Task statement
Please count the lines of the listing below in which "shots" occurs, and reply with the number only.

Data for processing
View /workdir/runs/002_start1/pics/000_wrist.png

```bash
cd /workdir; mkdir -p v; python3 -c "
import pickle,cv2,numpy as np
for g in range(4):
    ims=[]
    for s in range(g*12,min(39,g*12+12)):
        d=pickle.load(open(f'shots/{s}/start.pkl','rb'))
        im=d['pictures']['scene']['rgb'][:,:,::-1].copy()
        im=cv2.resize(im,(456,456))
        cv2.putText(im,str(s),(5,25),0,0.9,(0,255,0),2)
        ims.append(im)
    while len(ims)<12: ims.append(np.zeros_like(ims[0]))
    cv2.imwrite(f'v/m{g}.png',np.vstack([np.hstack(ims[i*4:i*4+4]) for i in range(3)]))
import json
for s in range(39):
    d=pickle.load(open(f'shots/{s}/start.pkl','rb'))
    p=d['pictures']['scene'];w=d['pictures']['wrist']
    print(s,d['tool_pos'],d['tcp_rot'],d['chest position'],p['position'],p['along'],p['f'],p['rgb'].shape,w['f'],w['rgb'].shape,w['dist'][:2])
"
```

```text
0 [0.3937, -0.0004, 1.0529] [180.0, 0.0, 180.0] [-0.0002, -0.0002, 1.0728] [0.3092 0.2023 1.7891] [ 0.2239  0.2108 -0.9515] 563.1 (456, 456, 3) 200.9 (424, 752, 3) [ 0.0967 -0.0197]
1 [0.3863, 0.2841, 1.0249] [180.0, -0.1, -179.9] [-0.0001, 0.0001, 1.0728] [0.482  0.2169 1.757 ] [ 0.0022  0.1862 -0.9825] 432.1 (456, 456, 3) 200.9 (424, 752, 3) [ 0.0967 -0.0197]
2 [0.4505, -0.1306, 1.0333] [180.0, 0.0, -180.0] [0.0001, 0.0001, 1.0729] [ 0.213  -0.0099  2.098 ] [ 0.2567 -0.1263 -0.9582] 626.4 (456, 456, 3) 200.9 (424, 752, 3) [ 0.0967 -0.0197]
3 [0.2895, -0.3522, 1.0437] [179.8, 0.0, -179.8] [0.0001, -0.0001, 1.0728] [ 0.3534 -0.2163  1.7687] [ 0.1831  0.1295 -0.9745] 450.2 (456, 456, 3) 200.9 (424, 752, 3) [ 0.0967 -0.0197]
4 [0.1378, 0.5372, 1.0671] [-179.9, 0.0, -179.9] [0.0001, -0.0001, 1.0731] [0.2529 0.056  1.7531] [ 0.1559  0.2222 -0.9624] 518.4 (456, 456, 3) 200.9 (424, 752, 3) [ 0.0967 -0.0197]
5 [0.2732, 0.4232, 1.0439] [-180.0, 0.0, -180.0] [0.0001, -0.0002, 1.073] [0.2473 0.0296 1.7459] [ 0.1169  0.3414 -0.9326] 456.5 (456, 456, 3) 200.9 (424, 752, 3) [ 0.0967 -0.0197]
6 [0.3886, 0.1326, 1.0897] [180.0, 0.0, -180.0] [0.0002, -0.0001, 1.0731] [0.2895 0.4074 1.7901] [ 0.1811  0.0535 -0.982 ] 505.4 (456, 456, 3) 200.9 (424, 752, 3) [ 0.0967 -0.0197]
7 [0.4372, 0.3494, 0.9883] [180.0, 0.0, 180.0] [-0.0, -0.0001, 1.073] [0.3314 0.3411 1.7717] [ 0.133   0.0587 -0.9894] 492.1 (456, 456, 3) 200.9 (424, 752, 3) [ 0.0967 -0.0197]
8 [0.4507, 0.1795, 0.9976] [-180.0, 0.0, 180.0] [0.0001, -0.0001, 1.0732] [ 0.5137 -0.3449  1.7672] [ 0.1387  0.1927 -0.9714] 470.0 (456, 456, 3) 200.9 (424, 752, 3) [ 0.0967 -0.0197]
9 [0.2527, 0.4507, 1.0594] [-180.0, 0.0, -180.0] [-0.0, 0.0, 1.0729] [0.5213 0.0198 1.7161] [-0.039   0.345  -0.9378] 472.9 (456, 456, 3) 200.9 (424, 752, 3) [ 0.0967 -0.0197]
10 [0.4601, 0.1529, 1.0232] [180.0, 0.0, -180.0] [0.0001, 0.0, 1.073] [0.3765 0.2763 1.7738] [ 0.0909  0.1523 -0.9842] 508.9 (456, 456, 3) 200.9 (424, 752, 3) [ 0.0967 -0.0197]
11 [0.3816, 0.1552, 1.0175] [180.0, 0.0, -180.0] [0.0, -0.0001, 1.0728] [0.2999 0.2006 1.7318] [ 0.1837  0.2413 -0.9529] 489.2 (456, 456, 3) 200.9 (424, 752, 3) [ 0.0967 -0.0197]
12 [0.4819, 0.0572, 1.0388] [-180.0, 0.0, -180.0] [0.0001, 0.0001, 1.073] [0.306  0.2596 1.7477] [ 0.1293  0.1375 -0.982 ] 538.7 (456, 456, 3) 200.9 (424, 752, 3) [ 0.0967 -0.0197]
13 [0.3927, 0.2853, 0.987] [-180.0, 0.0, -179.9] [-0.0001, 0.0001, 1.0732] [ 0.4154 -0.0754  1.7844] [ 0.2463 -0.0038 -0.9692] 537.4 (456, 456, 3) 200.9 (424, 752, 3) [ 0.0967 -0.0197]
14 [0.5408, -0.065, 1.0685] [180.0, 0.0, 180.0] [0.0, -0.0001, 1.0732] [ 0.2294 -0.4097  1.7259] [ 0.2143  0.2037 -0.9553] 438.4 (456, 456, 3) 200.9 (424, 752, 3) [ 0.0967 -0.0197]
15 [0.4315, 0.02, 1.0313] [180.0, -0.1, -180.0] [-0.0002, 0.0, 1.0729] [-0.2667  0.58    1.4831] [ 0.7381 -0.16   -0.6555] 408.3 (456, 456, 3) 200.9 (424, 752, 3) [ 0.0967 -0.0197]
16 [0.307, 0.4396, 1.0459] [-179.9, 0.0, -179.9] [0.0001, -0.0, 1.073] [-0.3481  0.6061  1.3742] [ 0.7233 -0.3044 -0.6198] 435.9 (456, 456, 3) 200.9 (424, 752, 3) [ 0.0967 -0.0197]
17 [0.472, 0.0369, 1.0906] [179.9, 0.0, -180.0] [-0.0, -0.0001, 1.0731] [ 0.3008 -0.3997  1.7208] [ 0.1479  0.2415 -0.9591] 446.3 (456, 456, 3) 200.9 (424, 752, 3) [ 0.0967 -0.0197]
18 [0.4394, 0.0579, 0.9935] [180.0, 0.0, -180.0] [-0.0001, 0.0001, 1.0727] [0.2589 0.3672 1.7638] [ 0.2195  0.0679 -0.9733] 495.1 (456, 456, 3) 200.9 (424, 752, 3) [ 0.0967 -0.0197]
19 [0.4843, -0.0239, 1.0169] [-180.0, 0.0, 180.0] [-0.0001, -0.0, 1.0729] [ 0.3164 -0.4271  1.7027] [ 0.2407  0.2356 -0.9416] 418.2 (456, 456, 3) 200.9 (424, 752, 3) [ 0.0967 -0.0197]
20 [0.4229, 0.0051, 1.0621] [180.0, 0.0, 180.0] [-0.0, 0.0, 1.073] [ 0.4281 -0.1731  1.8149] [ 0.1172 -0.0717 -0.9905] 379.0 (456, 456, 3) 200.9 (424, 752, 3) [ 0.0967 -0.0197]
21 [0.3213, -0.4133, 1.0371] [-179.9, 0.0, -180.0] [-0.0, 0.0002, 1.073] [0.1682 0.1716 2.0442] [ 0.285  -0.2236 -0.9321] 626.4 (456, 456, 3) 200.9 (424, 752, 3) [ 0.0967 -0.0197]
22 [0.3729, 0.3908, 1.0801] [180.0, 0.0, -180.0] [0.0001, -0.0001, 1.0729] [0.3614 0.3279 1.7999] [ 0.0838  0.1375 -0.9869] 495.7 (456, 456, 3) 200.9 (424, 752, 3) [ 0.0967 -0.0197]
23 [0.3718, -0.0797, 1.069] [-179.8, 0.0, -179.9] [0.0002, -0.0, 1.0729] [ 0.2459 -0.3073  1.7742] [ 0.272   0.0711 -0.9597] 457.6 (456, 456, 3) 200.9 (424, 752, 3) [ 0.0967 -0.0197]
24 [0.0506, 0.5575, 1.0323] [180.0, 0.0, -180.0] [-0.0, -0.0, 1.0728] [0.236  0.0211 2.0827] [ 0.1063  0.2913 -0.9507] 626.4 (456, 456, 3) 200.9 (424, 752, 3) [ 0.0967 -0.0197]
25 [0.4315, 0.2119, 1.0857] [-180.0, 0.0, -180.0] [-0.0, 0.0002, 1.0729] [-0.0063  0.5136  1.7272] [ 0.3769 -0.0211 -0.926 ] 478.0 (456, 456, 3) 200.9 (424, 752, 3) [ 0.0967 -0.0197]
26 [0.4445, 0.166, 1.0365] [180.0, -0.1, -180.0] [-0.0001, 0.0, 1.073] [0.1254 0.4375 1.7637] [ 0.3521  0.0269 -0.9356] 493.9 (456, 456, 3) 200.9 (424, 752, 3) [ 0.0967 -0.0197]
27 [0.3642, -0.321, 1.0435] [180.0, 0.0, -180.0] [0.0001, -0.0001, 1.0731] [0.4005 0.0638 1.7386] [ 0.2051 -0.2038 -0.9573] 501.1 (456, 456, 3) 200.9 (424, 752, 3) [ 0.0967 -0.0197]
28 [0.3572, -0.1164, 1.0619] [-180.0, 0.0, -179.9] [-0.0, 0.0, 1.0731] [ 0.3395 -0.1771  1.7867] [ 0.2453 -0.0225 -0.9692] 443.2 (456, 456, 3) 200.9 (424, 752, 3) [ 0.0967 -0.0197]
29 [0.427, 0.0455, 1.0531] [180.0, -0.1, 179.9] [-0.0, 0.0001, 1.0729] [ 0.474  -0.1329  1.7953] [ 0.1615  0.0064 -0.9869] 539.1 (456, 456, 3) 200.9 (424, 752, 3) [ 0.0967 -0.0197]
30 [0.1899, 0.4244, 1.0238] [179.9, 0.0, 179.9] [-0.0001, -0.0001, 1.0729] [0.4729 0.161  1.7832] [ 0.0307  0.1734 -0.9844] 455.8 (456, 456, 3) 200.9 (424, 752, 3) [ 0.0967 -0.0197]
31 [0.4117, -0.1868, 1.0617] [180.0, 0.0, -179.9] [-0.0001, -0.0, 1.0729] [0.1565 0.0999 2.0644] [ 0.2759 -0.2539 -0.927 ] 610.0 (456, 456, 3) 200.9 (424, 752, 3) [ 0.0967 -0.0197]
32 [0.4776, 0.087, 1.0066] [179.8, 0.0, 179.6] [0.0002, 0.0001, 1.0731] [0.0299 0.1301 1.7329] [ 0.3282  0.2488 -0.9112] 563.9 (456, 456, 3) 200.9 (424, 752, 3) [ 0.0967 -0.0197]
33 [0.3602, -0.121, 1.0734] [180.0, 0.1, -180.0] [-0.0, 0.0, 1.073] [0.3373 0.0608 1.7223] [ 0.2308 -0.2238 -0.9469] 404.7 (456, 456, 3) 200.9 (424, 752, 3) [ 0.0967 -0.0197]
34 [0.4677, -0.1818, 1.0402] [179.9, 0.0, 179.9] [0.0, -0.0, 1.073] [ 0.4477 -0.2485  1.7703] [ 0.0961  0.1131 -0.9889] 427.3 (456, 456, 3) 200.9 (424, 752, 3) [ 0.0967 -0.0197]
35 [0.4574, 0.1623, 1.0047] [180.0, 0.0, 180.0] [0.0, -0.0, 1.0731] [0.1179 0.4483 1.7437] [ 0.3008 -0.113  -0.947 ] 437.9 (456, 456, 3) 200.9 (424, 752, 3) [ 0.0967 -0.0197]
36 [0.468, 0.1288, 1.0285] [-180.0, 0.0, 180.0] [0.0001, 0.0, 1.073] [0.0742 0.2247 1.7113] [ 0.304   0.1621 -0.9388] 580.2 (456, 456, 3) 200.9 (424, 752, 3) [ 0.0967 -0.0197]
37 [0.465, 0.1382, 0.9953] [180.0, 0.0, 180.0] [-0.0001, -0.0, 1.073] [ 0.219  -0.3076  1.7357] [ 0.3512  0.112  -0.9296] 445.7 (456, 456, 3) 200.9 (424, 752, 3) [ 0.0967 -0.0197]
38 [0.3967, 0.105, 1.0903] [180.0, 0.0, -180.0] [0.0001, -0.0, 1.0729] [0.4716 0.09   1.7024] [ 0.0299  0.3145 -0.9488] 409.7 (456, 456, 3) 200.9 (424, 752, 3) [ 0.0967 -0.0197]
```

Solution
2